Sid trajava-se diferentemente para a ocasião,
seu capuz era um negro como o breu, que aparentemente soltava uma aura esfumaçada
cinzenta, como se houvesse uma tempestade à caminho nos céus. Vestia dois
colares de proteção contra magias, um deles era rosa, pontiagudo, o outro era
branco e gélido, porém estavam por dentro de sua roupa. Em suas mãos e nas de
Gustavo também, havia anéis de gema mágica.

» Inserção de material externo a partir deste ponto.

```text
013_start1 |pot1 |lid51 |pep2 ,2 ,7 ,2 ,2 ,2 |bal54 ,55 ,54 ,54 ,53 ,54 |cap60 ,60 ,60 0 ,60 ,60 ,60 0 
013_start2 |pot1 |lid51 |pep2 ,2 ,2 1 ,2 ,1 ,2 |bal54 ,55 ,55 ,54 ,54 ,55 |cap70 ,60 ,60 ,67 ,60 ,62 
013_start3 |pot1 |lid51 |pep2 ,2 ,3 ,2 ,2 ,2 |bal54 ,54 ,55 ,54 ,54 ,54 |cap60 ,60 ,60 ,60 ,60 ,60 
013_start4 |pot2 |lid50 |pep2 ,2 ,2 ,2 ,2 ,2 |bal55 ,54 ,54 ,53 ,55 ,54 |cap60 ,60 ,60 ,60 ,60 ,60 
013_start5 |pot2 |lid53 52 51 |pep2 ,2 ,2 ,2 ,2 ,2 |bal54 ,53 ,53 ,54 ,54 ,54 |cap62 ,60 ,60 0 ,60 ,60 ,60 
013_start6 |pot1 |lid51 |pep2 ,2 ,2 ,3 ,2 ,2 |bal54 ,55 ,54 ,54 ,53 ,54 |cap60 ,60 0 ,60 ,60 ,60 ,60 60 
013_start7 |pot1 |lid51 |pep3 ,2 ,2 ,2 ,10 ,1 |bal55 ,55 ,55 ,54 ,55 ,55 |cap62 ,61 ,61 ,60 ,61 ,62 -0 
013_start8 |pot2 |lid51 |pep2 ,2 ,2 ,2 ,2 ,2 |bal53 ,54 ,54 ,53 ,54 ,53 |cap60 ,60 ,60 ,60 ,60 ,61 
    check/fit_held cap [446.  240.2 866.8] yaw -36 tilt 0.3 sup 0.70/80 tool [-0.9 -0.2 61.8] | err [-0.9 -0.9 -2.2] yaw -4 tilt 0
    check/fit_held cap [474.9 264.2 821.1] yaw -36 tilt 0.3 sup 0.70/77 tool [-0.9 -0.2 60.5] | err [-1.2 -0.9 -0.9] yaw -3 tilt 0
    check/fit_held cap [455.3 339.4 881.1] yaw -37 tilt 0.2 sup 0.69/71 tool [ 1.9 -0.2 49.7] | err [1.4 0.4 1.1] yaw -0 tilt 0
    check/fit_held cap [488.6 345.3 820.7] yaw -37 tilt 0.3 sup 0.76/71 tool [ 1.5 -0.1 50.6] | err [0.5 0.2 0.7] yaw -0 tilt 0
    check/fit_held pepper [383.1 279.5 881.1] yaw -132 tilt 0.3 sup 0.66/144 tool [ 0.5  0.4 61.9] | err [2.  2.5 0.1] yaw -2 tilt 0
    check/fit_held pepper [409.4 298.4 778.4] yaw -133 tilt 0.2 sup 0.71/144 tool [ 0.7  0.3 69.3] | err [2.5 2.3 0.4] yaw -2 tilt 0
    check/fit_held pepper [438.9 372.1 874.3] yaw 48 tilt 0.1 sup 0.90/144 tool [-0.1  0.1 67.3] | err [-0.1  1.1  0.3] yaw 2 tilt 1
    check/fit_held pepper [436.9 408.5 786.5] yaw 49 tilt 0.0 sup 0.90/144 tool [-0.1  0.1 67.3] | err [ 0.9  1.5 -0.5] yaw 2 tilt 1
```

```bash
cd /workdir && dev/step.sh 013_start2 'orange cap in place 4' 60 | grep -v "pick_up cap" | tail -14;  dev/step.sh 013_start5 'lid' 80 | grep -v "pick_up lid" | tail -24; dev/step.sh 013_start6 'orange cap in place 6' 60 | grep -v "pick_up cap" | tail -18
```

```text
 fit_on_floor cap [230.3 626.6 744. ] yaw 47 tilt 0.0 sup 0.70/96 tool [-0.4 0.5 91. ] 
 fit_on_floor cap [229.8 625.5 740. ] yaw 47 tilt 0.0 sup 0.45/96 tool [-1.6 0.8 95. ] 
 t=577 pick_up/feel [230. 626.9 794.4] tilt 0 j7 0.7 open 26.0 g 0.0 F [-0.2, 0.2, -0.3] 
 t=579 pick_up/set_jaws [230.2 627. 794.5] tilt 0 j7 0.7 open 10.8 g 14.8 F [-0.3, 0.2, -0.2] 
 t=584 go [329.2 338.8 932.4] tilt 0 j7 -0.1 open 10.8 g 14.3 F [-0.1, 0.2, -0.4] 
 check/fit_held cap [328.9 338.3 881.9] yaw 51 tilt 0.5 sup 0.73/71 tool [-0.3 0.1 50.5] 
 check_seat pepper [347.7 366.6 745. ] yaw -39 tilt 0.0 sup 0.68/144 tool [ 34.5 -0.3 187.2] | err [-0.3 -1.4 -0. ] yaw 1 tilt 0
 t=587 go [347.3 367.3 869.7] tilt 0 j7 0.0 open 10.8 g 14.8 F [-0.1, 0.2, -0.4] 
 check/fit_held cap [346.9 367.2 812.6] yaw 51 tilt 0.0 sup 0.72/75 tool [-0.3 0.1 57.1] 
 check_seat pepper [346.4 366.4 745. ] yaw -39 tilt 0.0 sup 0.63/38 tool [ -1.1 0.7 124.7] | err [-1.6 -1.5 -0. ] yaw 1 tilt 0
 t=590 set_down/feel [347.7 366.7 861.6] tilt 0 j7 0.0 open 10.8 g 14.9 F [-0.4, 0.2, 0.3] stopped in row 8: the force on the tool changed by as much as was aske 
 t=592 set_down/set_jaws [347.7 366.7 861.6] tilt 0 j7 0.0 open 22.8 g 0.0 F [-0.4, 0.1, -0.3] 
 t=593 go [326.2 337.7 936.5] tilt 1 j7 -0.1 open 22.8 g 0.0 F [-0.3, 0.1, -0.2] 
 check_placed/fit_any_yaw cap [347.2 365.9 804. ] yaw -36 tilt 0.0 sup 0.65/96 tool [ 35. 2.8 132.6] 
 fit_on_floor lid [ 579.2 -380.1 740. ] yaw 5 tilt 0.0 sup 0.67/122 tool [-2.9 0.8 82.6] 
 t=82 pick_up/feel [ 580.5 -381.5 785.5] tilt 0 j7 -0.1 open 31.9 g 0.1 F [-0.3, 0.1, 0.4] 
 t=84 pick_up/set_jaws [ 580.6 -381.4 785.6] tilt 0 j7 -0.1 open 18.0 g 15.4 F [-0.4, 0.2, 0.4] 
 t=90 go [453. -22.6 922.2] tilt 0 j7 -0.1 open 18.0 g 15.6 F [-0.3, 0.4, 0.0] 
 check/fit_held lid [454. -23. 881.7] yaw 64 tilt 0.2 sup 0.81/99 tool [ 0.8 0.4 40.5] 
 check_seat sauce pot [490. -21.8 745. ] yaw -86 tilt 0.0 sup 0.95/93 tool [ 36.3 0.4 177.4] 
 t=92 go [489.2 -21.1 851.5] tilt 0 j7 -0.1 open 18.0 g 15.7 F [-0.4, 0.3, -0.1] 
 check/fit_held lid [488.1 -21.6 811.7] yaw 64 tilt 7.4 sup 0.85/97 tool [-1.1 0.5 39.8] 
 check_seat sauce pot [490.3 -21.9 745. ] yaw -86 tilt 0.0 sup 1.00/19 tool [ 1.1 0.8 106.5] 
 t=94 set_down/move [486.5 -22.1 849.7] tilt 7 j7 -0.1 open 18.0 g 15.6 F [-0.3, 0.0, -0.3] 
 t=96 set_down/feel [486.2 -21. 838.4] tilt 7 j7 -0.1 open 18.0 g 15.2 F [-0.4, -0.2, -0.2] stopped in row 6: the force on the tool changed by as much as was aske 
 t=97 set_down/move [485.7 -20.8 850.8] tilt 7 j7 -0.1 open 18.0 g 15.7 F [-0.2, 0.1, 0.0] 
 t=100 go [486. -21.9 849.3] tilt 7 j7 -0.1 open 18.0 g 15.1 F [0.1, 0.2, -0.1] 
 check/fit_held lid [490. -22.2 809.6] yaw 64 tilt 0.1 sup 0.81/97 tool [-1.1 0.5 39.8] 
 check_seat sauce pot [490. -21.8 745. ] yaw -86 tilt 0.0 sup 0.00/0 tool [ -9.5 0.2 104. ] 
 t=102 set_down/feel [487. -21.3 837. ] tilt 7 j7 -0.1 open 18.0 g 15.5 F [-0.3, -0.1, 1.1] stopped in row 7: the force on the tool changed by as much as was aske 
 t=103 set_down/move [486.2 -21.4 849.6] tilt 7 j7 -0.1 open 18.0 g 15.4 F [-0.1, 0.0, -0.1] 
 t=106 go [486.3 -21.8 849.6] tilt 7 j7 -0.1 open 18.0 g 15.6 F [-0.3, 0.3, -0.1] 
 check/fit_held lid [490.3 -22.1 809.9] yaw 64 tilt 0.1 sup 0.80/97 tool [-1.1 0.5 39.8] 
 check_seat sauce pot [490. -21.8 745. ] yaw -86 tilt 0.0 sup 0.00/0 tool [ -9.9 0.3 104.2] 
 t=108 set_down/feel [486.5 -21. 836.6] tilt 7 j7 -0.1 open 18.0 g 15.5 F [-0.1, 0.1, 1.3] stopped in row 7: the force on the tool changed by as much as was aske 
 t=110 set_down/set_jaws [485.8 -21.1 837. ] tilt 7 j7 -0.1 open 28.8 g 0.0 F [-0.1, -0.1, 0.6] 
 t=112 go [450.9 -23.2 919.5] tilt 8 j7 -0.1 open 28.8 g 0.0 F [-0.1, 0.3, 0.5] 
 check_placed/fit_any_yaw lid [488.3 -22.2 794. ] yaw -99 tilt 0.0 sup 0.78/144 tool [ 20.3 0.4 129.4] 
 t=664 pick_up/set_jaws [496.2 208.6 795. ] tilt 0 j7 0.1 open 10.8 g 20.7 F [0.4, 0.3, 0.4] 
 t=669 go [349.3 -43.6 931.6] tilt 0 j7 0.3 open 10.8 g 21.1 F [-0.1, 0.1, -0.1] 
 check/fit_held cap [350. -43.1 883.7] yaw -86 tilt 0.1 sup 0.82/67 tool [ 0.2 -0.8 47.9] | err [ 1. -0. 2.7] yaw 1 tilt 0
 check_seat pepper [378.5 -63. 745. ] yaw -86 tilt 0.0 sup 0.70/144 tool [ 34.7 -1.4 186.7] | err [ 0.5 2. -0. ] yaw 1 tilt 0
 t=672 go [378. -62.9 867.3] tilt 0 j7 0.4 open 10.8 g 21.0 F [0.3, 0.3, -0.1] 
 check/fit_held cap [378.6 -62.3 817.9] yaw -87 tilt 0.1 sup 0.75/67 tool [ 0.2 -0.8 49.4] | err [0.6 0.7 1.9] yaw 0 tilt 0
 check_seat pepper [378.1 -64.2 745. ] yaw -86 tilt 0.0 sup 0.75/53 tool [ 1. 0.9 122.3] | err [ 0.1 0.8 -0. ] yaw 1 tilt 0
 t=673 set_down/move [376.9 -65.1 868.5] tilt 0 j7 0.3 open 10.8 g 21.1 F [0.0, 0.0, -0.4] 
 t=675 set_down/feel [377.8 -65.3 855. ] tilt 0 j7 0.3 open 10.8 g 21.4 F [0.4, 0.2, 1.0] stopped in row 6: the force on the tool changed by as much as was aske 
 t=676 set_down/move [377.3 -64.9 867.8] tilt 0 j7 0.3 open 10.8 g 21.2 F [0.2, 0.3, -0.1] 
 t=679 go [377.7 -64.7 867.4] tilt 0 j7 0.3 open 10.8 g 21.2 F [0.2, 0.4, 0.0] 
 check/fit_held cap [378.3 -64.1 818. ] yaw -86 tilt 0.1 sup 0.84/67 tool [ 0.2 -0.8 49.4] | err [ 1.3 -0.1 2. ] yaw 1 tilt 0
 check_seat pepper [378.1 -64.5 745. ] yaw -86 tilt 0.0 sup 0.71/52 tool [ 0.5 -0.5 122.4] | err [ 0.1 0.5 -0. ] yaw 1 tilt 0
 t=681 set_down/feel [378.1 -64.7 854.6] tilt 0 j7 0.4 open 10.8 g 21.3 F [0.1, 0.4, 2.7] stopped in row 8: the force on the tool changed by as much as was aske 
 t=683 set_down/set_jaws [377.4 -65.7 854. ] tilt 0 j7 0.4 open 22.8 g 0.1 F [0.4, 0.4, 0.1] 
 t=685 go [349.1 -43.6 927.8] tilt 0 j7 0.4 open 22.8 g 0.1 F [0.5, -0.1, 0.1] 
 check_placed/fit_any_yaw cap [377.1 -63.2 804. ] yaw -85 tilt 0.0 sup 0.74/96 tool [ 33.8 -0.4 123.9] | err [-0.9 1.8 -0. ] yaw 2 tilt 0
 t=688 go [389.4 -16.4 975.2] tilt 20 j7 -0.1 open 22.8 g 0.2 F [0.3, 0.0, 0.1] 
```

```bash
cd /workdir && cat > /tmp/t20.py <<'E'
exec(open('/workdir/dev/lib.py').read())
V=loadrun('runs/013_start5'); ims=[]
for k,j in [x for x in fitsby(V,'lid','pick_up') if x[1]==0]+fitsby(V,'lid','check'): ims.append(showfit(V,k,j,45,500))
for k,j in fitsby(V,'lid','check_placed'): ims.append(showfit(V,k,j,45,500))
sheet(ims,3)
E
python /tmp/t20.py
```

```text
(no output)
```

- Saudações, meu rei... – dissera o mensageiro
fazendo uma reverência se ajoelhando no chão. Os bruxos observavam ao redor.
Gustavo pediu para o mensageiro se levantar e
com um gesto pediu para que os bruxos se aproximassem. Ambos estavam com rostos
austeros, mas sem malícia. Sid os observava atentamente.
- Saudações, feiticeiros de Erlan, o Baronato
atrás da colina – dissera Gustavo.
Eles retiraram os chapéus e fizeram uma reverência,
a moça ergueu a aba da saia, tilintando as correntes fazendo o pianista atrás deles
errar o acorde.
-
Permita-me me apresentar – a moça dera um passo a frente. – Helena da sétima
casa, druida de Erlan, filha de Aline, falecida maga. Espero que o assunto seja
importante – falou olhando para o bruxo ao lado – estou perdendo o chá de bebê
de minha irmã, logo nascerá minha sobrinha, Romera – depois voltou-se para os
olhos de Gustavo. Helena era linda, sua pele branca se destacava nas vestes
pretas, tinha cílios grandes e usava uma maquiagem leve nos olhos, ao que
Gustavo notara. Sid estava quieto observando a cordialidade. Ela soltara uma
risada com uma voz forte, mas breve, voltando ao seu rosto austero. O druida ao
seu lado também rira. Sid e Gustavo trocaram um olhar.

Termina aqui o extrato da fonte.